The announcement corresponded with ongoing Title VI investigations alleging an anti-Semitic hostile environment at Columbia. Last night, the agencies sent a follow-up letter sidestepping important procedures and including demands that will seriously erode free speech and academic freedom on campus.
There is significant evidence to suggest that Columbia failed to respond effectively to unlawful conduct directed against Jewish students based on their Jewish identity and that this has resulted in Title VI violations. Indeed, Columbia responded to the agencies’ March 7 announcement about canceling contracts by stating it is “committed to working with the federal government to address their legitimate concerns.” [Emphasis added].
However, the departments’ demands in last night’s letter to Columbia go too far. The letter announces steps the school must take “that we regard as a precondition for formal negotiations regarding Columbia University’s continued financial relationship with the United States Government.” While these include some policy steps that Columbia should already have taken, the letter goes far beyond what is appropriate for the government to mandate and will chill campus discourse.
Our nation’s colleges need to protect free expression and comply with anti-discrimination laws, but too often ... they enact overbroad or vague policies that do not track the Supreme Court’s definition for discriminatory peer harassment.
For instance, the letter demands that Columbia “Formalize, adopt and promulgate a definition of anti-Semitism.” It cites President Trump’s 2019 executive order on anti-Semitism — which orders the government to consider the International Holocaust Remembrance Alliance’s definition and examples of anti-Semitism for civil rights enforcement — hinting strongly that Columbia should adopt that definition.
While the IHRA definition was originally crafted to study incidents of anti-Semitism in Europe, its primary author has repeatedly stated that it was never intended to be used for anti-discrimination enforcement because it risks chilling speech on the Israeli-Palestinian conflict on campus. The examples of anti-Semitism cited by IHRA include criticisms of Israeli policy that can, depending on the situation, be political speech protected by our First Amendment.
Other demands may be of even greater concern.

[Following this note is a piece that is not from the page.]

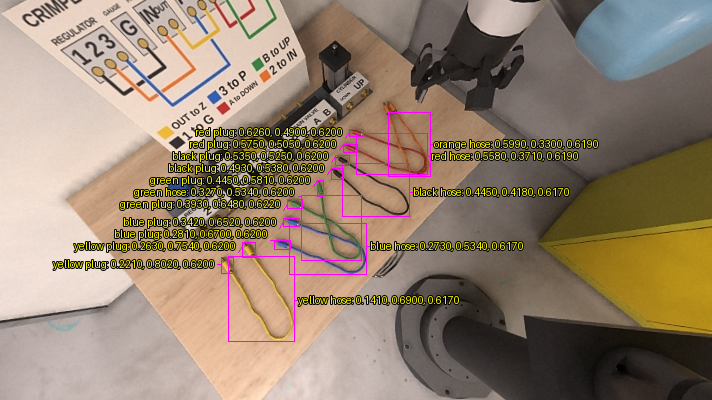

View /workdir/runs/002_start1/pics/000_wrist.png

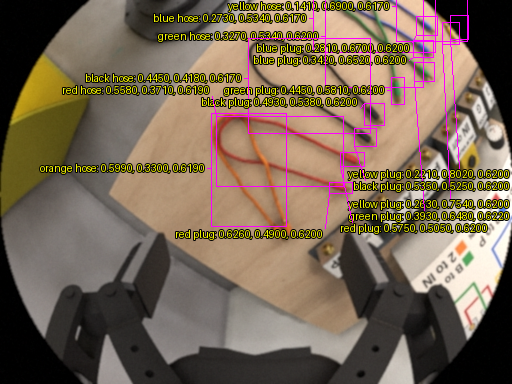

The government’s demand that an academic department be put under “academic receivership” is a clear intrusion on academic freedom, and its deadline of March 20 for a “full plan” to do so is likely impossible to meet. And there is no basis to believe that the federal government has the power to demand that Columbia eliminate its University Judicial Board or to mandate specific punishments (“expulsion or multi-year suspension”) be given to student demonstrators.
The demands in the letter pose a problem, but so is the process the government is using to issue those demands. This is not the normal procedure for revocation of federal financial assistance for violations of Title VI. Instead, the government appears to rely on authority under Federal Acquisition Regulations (FAR) to cancel contracts based on “termination for convenience of the government” clauses that exist in most federal contracts. As a Biden-era document states: “the Government has a lot of latitude to terminate contracts for convenience and the Federal Acquisition Regulations do not require a lot from the Government when terminating contracts for convenience.”
Federal anti-discrimination law has been one of the most frequently cited justifications for campus censorship throughout FIRE’s history. Our nation’s colleges need to protect free expression and comply with anti-discrimination laws, but too often — and sometimes at the federal government’s behest — they enact overbroad or vague policies that do not track the Supreme Court’s definition for discriminatory peer harassment. As a result, their policies and actions end up targeting speech protected by the First Amendment. This has long been a problem in the Title IX context relating to sex discrimination, and has more recently become a problem in the Title VI context as well.
One important protection that colleges have against improper pressure from the federal government to censor students and faculty is the process federal civil rights law provides for colleges accused of failing to address unlawful discrimination. Civil rights investigations should not be handled through ad hoc directives from the government. Existing procedures, which include an attempt at a voluntary resolution followed by either an administrative hearing with the opportunity for the institution to defend itself or a trial in federal court, are intended to reduce the risk of error, individual biases, and overreach.
None of those safeguards are in evidence in the Columbia process, which increases the likelihood of abuse. Title VI processes are in place for a reason, and those procedures, when followed in good faith, are more likely to generate just outcomes for colleges, students, and faculty.
Earlier this week, the Department of Education announced it was launching Title VI anti-Semitism investigations into 60 colleges and universities across the country. Any of those institutions that have contracts with the federal government would reasonably expect to be treated similarly to Columbia and risk losing federal government contracts unless they enact policies similar to those outlined in last night’s letter.
The threat to both free speech and academic freedom are clear, and last night’s letter is a blueprint to supercharge campus censorship.
Recent Articles
FIRE’s award-winning Newsdesk covers the free speech news you need to stay informed.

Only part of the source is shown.